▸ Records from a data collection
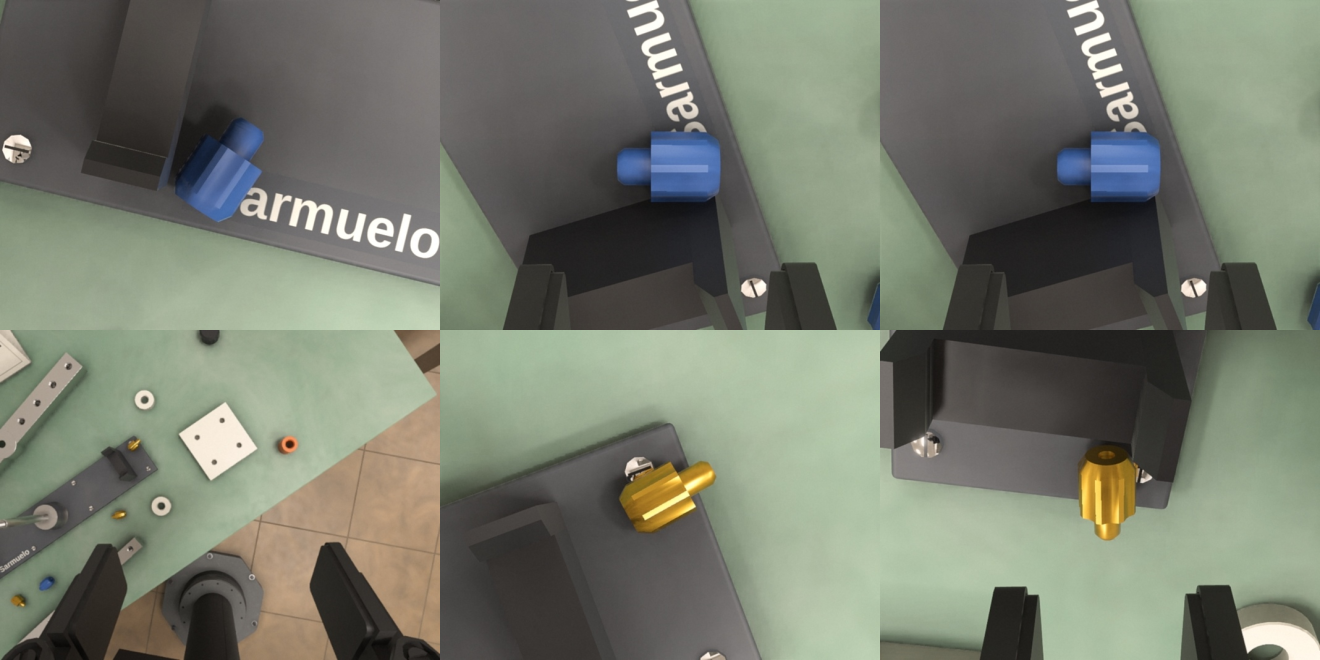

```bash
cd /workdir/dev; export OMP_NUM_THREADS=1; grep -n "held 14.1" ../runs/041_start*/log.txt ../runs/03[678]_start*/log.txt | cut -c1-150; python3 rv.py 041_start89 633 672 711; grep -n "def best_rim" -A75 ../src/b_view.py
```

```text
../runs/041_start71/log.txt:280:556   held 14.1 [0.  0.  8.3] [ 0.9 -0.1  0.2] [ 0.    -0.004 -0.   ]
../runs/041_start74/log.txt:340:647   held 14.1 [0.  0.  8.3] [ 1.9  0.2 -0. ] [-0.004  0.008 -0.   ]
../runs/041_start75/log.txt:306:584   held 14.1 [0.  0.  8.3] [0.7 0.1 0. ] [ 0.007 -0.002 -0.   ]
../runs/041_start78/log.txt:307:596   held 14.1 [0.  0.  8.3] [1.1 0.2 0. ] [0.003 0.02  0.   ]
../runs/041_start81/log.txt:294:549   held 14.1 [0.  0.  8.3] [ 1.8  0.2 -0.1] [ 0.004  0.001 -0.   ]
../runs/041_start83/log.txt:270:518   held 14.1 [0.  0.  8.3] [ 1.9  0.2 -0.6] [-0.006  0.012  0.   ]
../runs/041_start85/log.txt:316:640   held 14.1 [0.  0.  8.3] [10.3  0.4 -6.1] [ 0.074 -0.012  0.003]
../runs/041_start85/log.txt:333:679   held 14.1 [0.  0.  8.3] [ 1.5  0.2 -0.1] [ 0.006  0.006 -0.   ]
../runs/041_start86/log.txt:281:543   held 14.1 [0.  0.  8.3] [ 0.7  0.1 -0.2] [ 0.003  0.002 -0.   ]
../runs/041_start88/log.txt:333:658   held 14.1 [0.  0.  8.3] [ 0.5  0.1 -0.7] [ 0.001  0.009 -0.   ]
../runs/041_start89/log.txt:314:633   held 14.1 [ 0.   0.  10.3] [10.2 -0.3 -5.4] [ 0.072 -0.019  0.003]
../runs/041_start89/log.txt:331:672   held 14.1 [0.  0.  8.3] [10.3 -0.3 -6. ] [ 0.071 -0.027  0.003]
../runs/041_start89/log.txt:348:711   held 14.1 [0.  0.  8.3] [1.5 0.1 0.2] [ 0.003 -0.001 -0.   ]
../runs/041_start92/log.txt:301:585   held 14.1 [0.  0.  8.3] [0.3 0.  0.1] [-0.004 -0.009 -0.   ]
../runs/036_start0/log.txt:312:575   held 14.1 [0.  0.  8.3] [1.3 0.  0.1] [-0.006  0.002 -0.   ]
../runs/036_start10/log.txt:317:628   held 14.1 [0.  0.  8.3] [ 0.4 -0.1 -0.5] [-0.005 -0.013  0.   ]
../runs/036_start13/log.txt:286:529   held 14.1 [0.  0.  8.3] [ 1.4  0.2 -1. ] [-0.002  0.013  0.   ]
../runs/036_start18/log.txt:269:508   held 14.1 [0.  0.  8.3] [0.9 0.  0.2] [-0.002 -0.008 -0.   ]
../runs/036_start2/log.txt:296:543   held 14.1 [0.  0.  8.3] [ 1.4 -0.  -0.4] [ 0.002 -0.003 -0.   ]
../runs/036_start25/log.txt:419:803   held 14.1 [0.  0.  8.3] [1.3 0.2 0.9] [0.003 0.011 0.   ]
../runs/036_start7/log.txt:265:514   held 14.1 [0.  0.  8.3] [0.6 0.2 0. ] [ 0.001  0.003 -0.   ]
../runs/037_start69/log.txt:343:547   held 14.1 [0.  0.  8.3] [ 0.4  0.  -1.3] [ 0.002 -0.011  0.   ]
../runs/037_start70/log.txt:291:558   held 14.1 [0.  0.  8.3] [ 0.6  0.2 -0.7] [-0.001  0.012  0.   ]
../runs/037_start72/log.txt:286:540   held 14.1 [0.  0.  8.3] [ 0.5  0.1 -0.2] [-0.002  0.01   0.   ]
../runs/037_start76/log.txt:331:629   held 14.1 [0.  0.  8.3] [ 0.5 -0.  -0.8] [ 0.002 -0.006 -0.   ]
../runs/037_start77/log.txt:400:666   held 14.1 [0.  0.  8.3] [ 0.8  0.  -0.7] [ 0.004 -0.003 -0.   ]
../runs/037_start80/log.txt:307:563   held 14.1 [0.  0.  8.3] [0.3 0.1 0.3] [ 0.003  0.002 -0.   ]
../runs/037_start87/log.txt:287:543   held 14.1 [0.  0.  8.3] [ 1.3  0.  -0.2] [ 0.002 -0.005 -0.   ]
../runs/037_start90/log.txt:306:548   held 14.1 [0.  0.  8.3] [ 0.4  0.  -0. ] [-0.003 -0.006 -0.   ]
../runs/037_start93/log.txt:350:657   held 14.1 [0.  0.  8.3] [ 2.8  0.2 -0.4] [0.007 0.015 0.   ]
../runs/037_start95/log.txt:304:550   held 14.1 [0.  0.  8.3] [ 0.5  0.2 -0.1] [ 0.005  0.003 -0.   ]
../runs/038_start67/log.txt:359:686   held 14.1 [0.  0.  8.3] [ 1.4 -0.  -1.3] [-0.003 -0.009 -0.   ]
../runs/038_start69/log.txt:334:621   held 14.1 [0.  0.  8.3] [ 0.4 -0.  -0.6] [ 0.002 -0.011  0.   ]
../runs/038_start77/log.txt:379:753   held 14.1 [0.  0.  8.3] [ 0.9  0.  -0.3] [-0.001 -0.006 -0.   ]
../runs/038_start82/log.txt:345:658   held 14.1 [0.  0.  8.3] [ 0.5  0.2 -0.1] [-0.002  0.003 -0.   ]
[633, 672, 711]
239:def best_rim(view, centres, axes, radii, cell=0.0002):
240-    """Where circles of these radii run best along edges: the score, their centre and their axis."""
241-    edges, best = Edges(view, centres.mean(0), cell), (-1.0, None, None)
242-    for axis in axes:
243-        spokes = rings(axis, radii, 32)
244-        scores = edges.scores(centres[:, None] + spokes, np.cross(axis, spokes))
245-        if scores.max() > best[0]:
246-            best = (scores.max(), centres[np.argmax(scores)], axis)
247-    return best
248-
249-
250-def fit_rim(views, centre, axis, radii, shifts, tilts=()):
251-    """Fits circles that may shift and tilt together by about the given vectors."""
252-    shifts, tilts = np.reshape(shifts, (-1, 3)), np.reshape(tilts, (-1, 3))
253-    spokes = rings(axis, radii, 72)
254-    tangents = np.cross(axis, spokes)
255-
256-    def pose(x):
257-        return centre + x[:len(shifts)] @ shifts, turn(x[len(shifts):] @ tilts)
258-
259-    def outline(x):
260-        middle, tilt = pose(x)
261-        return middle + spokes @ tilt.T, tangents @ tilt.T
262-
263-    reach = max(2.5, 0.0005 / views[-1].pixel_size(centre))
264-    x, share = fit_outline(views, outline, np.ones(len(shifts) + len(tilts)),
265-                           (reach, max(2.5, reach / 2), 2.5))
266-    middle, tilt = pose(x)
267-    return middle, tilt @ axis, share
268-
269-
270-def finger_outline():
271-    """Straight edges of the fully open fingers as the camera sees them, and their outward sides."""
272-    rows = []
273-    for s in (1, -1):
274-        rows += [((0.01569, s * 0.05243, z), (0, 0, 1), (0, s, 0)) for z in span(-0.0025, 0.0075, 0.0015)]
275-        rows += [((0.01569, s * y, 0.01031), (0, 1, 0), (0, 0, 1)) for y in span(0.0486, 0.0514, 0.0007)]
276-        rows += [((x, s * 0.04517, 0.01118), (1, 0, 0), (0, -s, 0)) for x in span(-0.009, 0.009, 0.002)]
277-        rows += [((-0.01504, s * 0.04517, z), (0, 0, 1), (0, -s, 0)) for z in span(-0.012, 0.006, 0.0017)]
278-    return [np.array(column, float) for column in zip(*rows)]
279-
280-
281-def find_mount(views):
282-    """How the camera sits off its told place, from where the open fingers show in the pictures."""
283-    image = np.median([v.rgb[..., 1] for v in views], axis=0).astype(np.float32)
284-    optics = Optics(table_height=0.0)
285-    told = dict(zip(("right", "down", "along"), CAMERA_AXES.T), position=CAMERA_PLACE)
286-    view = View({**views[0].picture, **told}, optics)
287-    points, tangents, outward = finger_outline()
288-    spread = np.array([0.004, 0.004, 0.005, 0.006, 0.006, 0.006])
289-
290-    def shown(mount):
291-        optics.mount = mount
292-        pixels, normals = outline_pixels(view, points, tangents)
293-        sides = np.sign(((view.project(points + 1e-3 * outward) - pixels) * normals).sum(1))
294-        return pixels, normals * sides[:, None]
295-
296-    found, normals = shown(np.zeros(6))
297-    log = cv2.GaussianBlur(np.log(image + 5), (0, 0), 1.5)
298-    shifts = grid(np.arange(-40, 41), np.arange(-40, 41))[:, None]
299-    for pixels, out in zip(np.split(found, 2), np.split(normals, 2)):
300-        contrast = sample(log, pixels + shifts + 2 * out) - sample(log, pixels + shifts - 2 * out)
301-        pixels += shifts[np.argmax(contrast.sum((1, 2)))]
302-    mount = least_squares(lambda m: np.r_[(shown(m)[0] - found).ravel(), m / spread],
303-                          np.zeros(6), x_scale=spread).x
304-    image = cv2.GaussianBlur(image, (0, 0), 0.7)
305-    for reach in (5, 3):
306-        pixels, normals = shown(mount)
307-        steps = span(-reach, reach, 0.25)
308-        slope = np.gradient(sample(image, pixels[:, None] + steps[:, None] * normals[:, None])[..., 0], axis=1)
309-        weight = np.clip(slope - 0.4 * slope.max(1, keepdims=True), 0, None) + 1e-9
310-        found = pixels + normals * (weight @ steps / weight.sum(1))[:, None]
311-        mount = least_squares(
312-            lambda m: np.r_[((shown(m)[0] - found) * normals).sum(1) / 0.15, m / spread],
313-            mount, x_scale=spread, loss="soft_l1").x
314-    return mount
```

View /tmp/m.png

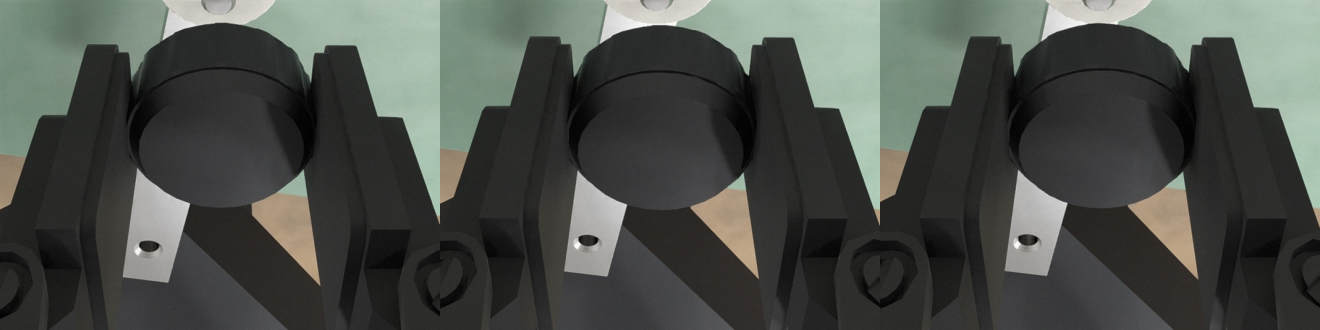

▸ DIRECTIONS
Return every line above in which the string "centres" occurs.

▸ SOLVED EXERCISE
239:def best_rim(view, centres, axes, radii, cell=0.0002):
241-    edges, best = Edges(view, centres.mean(0), cell), (-1.0, None, None)
244-        scores = edges.scores(centres[:, None] + spokes, np.cross(axis, spokes))
246-            best = (scores.max(), centres[np.argmax(scores)], axis)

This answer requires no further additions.